The break-even point in units is calculated by dividing the fixed costs by the unit contribution margin. Given that the unit contribution margin is $3.00 and the total variable expenses are $66,000 at $6 per unit, we can calculate the fixed costs by subtracting the total variable expenses from the profits: $4,200 (profit) = Total Sales - $66,000 (variable expenses).
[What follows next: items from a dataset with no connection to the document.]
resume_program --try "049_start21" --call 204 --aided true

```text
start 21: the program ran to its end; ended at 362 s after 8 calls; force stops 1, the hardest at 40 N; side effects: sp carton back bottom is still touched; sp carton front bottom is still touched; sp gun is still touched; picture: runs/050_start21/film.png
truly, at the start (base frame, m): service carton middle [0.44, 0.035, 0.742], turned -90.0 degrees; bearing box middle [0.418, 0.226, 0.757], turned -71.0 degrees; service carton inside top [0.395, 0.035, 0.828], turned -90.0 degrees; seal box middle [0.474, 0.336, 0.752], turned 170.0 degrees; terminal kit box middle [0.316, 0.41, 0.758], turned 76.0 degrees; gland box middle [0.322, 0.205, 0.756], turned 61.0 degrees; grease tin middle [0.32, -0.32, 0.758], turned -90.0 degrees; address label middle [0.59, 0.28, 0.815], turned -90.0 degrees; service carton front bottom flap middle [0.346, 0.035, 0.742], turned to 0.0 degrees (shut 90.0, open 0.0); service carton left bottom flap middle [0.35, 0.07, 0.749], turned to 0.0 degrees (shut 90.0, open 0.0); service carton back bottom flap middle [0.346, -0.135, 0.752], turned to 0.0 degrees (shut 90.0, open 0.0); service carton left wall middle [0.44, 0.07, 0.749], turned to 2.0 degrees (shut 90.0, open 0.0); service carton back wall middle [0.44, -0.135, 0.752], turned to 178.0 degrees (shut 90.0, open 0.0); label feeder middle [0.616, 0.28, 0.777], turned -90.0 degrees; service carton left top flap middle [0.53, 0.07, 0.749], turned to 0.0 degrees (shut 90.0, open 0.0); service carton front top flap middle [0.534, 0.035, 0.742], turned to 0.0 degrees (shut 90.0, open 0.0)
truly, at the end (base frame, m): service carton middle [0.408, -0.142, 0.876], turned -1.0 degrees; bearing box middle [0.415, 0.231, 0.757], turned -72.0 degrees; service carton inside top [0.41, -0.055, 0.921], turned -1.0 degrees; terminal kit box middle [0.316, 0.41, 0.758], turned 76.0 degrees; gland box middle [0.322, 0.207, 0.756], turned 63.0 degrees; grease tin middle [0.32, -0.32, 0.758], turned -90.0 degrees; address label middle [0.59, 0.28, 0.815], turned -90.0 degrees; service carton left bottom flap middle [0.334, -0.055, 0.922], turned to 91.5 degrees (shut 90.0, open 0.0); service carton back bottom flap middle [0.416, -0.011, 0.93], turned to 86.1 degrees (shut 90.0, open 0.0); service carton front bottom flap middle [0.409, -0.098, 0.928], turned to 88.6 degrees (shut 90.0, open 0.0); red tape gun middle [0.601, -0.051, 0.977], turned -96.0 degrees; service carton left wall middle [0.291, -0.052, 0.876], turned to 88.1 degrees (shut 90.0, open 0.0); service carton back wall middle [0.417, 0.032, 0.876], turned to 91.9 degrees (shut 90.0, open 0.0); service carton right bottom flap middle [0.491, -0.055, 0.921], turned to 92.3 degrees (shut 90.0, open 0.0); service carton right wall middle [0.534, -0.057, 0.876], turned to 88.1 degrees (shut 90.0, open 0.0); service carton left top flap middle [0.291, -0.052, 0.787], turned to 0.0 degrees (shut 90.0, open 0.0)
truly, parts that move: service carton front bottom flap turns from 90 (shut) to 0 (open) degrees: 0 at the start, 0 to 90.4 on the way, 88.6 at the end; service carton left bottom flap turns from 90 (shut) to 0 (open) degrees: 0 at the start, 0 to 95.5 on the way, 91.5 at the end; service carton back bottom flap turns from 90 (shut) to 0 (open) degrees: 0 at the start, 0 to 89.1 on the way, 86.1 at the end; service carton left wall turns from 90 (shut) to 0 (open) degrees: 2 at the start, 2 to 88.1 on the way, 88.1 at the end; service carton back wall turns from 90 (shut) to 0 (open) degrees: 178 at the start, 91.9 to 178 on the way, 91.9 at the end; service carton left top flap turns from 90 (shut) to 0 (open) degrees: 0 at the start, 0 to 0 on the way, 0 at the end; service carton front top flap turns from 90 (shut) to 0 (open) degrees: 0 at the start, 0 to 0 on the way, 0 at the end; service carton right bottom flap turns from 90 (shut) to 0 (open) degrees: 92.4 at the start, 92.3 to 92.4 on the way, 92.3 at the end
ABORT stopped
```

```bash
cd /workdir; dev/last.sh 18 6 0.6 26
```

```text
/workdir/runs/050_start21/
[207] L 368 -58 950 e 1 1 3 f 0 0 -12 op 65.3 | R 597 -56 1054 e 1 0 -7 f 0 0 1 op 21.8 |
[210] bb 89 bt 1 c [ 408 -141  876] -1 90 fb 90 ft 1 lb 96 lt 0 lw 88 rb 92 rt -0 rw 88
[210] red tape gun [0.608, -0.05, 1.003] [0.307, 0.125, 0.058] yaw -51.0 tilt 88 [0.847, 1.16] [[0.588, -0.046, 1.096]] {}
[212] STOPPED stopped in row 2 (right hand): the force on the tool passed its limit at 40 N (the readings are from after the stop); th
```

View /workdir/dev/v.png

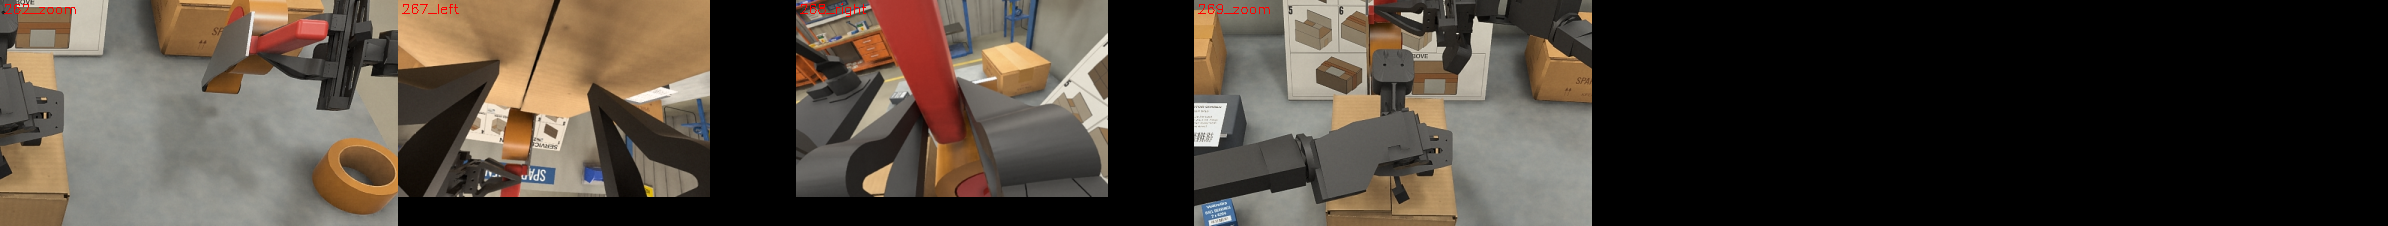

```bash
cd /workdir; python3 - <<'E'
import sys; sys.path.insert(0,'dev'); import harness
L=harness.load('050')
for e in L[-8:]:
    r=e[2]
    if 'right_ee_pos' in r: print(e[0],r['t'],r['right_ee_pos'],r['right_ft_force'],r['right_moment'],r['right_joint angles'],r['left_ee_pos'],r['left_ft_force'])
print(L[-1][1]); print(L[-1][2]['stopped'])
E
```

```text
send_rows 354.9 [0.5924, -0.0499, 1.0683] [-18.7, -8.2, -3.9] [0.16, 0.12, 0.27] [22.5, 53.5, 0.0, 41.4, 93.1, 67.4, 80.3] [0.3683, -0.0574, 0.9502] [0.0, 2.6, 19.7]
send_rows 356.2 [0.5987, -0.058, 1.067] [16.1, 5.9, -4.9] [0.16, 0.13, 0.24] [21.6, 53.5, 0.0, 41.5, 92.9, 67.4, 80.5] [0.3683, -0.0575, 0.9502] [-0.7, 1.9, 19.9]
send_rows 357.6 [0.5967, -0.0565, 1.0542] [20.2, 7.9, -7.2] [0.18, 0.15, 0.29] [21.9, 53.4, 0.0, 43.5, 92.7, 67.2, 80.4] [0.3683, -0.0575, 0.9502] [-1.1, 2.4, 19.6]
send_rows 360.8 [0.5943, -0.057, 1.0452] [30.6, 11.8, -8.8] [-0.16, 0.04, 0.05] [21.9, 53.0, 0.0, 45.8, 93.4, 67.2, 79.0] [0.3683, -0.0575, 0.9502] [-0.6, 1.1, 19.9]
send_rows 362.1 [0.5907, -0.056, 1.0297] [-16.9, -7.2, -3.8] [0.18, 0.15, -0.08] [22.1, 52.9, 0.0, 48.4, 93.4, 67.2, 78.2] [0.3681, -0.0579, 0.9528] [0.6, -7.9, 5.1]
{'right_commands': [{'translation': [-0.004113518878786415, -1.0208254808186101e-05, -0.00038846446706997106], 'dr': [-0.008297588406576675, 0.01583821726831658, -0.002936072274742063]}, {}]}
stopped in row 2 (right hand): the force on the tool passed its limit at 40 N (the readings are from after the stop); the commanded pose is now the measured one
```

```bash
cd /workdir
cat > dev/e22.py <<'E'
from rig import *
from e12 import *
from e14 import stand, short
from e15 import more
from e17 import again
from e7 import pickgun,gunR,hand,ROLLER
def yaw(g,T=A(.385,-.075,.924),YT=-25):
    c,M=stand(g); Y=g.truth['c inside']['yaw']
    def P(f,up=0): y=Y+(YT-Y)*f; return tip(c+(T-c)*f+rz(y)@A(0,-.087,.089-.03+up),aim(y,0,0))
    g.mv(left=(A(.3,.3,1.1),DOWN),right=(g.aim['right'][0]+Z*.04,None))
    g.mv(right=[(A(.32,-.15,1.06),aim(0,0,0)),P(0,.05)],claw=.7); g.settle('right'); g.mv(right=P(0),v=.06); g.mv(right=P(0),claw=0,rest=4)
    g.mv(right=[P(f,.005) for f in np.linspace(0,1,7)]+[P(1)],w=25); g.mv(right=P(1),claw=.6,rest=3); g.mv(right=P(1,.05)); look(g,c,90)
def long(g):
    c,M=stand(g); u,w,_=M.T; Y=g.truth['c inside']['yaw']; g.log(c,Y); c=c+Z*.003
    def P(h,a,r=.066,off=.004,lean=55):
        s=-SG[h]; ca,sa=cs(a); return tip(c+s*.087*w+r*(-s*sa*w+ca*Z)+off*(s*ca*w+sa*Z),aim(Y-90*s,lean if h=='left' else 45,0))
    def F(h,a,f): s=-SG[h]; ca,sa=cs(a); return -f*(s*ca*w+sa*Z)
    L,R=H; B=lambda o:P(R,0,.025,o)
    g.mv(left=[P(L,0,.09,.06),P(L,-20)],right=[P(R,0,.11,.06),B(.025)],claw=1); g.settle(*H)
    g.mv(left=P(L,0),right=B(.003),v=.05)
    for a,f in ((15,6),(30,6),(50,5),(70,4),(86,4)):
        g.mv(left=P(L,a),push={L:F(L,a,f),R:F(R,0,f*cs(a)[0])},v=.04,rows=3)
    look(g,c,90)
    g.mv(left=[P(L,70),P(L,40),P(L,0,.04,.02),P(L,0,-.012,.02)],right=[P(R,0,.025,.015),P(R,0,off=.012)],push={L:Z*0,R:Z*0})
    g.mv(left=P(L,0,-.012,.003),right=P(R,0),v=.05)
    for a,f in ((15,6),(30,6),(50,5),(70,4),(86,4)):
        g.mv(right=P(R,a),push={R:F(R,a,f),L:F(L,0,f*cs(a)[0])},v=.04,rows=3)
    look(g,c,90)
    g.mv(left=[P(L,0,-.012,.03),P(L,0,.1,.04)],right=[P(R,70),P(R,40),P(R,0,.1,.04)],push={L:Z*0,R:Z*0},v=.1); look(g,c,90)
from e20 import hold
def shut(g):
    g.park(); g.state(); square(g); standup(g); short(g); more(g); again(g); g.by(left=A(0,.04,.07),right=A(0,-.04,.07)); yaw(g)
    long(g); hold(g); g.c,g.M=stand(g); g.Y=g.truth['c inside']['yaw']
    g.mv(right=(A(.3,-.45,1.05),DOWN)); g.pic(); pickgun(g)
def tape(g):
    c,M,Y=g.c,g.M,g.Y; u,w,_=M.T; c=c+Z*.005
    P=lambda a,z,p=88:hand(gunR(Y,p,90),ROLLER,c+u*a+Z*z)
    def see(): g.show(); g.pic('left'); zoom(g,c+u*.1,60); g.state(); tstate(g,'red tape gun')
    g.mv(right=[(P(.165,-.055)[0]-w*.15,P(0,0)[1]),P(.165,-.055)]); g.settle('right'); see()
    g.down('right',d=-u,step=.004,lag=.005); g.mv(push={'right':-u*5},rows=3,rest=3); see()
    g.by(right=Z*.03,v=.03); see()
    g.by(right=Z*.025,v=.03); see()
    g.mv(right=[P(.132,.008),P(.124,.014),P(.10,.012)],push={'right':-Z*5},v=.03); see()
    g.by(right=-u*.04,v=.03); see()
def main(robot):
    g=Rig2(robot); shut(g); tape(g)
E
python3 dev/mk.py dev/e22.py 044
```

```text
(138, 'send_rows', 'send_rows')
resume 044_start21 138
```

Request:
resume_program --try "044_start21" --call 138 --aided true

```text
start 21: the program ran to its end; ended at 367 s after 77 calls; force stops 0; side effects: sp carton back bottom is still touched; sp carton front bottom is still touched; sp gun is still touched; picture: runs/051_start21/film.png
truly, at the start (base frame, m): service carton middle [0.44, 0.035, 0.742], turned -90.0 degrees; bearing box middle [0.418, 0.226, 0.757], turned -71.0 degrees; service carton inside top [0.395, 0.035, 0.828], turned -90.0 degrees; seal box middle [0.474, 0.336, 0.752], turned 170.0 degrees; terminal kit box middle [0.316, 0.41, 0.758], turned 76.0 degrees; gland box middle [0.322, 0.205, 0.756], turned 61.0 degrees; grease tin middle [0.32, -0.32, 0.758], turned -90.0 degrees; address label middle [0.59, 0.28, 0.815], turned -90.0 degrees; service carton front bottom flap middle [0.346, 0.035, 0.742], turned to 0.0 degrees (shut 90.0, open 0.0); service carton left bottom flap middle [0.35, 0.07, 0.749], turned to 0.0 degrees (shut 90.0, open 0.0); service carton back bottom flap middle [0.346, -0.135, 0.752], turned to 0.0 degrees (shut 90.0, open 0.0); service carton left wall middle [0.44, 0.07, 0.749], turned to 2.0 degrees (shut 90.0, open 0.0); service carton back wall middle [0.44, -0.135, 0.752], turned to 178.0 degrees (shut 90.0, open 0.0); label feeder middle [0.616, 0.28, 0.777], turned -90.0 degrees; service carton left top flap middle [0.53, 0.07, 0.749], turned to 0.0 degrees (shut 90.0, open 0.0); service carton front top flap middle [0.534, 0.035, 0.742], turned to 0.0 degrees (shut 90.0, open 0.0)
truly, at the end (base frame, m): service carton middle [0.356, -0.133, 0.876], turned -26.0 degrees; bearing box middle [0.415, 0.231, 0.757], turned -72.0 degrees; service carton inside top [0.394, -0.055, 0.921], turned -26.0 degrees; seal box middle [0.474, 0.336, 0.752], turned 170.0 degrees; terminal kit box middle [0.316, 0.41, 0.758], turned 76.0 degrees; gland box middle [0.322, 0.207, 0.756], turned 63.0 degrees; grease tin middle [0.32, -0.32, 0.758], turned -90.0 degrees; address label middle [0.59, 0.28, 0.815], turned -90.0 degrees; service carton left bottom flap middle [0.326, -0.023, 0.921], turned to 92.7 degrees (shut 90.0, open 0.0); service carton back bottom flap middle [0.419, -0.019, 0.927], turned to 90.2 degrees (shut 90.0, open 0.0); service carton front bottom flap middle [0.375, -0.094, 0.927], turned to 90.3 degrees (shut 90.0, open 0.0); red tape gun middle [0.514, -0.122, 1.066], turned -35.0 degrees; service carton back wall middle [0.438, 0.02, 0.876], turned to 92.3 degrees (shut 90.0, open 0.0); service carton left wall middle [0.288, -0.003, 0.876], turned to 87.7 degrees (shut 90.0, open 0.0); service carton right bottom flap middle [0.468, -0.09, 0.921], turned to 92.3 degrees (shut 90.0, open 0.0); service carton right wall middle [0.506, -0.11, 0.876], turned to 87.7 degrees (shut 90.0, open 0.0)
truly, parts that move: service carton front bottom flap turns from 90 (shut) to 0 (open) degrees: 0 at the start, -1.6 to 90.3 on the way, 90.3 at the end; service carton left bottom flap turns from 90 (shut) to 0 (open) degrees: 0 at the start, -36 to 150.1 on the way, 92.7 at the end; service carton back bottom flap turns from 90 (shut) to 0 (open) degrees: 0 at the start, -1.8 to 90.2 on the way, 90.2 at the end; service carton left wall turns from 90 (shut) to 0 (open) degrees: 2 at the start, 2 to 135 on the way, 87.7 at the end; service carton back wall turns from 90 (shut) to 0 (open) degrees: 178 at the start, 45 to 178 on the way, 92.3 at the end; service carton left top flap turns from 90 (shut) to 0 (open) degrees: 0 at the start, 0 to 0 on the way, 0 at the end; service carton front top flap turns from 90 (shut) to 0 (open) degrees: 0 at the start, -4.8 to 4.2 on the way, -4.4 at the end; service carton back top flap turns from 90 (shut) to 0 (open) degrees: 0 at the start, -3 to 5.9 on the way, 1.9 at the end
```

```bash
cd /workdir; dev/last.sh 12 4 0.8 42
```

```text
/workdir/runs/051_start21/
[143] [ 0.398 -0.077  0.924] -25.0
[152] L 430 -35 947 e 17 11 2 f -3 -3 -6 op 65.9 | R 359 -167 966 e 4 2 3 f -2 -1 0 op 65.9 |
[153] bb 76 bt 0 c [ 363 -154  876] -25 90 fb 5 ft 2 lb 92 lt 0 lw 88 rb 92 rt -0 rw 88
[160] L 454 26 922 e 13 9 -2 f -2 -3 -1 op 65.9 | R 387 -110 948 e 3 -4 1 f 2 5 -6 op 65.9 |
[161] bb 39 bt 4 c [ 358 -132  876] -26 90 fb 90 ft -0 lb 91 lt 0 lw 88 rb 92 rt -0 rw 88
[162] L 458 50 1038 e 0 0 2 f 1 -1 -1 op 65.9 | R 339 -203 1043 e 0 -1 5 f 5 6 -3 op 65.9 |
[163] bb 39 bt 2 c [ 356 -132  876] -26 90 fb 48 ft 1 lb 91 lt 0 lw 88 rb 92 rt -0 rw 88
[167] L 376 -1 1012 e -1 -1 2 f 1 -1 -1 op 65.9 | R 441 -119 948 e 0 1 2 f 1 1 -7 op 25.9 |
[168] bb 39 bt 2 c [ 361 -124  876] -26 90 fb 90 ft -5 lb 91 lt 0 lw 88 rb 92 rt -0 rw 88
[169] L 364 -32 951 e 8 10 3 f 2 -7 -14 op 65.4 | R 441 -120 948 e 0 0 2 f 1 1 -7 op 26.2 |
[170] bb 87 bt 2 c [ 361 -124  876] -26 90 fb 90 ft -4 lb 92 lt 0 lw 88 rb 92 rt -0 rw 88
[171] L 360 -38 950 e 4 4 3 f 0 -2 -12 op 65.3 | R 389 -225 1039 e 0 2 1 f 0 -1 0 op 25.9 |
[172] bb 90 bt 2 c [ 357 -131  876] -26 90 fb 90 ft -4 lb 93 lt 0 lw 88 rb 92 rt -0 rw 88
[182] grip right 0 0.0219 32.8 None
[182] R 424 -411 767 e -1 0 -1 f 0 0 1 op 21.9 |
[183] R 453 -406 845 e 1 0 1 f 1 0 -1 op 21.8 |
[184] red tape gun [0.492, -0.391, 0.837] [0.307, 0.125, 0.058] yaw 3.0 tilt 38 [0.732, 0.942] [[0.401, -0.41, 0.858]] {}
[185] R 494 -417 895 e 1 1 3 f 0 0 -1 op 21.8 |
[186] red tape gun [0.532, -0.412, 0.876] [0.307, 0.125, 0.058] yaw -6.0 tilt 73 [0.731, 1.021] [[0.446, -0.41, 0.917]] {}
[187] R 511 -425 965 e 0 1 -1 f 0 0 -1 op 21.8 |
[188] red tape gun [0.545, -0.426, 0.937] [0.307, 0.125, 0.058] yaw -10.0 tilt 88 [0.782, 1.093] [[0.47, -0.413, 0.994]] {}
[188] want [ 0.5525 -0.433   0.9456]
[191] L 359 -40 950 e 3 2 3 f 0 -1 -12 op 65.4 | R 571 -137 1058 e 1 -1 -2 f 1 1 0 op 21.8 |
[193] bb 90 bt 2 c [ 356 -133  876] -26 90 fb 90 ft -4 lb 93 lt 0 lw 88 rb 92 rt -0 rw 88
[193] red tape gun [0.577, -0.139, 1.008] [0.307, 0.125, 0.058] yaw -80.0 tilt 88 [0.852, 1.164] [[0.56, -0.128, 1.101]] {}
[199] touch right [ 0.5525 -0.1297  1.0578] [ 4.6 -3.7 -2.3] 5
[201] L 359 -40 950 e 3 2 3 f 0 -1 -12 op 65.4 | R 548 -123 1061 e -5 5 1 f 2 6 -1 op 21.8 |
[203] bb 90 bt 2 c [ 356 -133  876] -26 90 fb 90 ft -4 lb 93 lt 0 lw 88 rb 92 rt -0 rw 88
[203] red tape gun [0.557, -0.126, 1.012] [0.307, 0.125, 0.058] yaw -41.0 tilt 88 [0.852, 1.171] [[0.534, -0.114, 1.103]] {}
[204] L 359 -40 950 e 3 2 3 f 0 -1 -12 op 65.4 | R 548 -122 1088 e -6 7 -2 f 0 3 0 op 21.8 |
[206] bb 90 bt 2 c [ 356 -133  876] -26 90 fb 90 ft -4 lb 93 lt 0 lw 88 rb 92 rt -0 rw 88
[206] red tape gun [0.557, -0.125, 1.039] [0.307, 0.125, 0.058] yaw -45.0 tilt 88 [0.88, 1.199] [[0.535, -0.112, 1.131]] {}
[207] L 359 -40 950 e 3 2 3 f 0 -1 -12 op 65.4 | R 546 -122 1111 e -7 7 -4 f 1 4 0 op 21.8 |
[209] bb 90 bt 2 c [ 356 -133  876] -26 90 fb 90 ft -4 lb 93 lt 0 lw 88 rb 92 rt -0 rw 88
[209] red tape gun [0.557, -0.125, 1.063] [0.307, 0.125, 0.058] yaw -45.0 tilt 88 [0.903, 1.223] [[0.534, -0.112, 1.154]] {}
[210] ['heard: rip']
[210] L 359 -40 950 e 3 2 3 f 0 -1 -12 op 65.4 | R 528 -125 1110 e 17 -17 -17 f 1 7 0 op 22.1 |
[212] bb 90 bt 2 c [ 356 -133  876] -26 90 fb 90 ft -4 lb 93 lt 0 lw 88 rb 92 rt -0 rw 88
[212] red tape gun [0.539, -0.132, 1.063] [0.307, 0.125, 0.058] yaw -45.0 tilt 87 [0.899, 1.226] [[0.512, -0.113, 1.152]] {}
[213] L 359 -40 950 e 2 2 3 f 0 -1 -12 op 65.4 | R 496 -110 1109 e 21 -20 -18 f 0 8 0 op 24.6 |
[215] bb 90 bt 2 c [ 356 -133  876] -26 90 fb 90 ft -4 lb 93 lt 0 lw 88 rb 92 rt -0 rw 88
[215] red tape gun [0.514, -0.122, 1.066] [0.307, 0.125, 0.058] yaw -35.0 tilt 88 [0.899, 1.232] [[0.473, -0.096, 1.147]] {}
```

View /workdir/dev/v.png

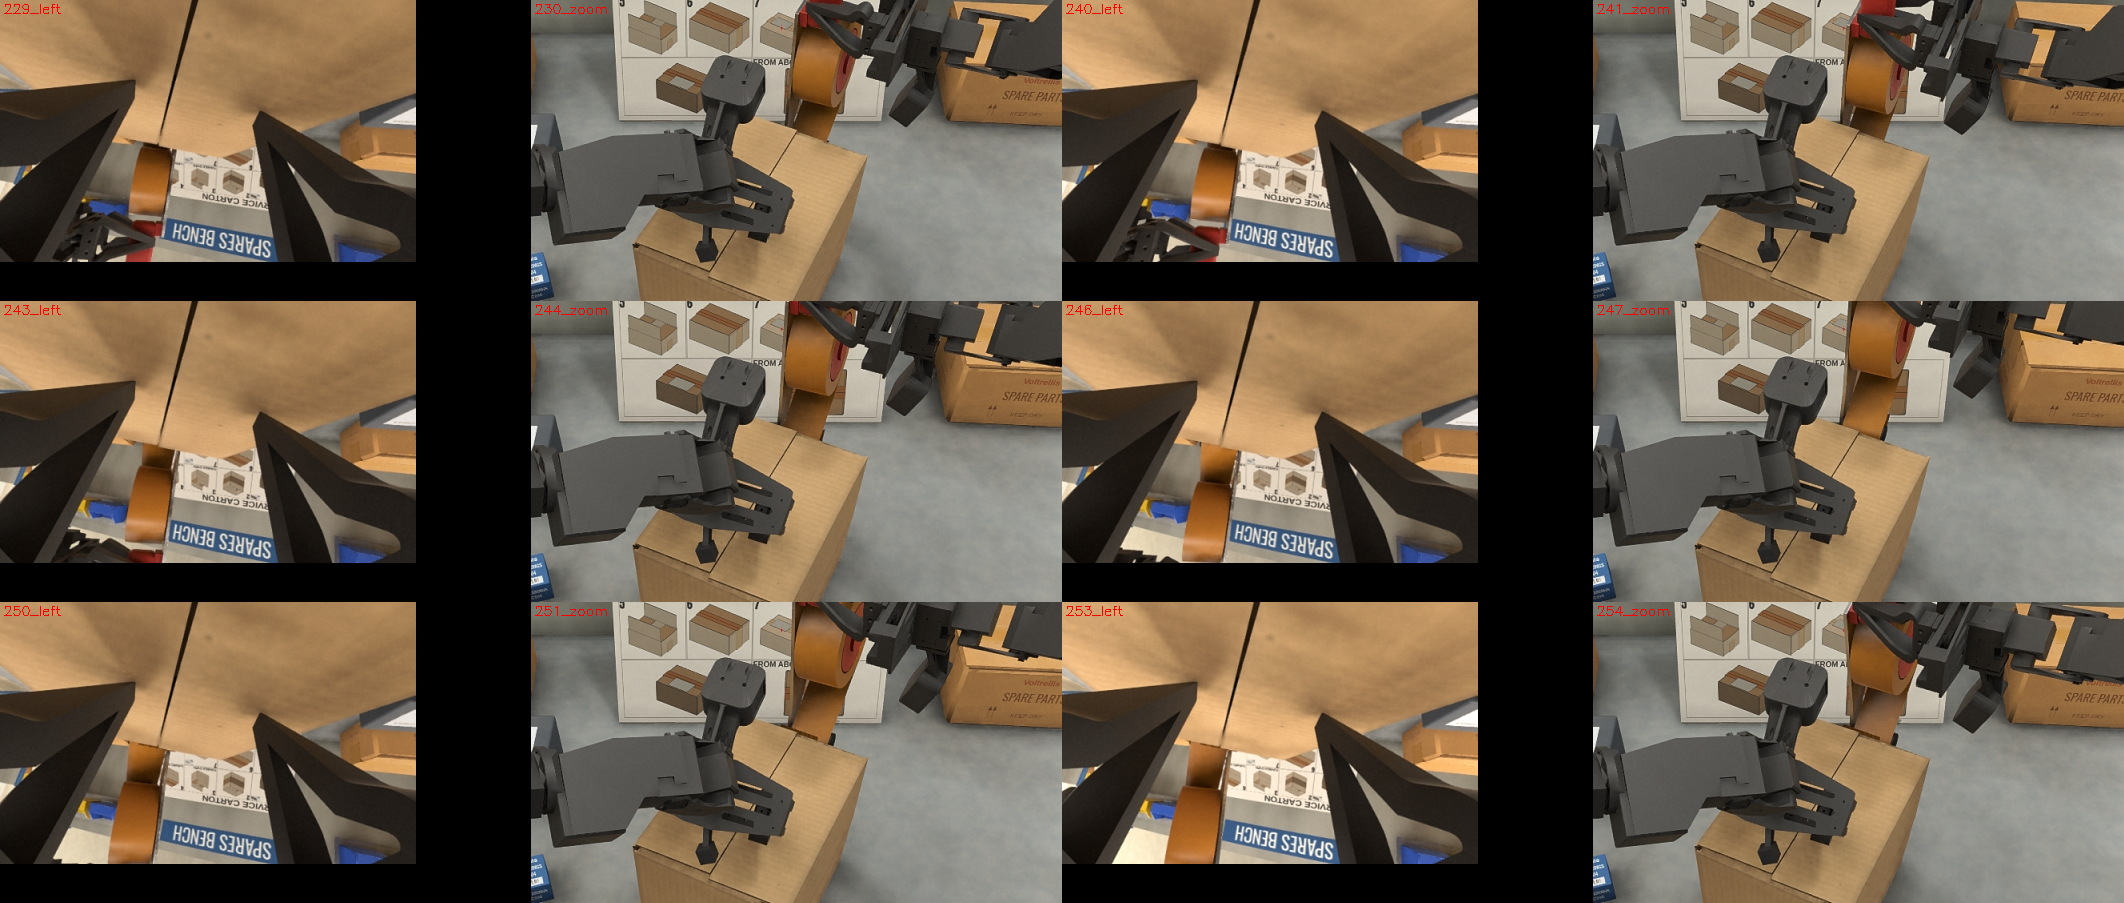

However, to find the fixed costs directly from the given information, we need to understand that the profit equation is Profit = (Sales - Variable Expenses) - Fixed Costs. Since we are looking for the break-even point, we set the profit to $0 and solve for fixed costs indirectly through the contribution margin method. The total variable expenses and the unit contribution margin allow us to calculate the number of units sold, but without the direct fixed costs or total sales value, we proceed by understanding that the break-even point in units = Fixed Costs / Unit Contribution Margin. Given the data, we can deduce that the sales were enough to cover $66,000 in variable costs at $6 per unit, plus $4,200 in profit, with a $3 contribution margin per unit. To find the break-even point, we divide the total fixed costs (not directly provided but implied to be covered in the scenario) by the unit contribution margin. Since the exact fixed costs are not directly given, the calculation of the break-even point directly from the provided information involves understanding that the number of units sold at a $3 contribution margin to cover the fixed costs and variable costs exactly (without making a profit or loss) is the essence of the break-even analysis. The correct calculation involves understanding the relationship between these variables and applying the formula correctly, which leads to the correct answer of 9,600 units based on the information given and typical break-even analysis formulas.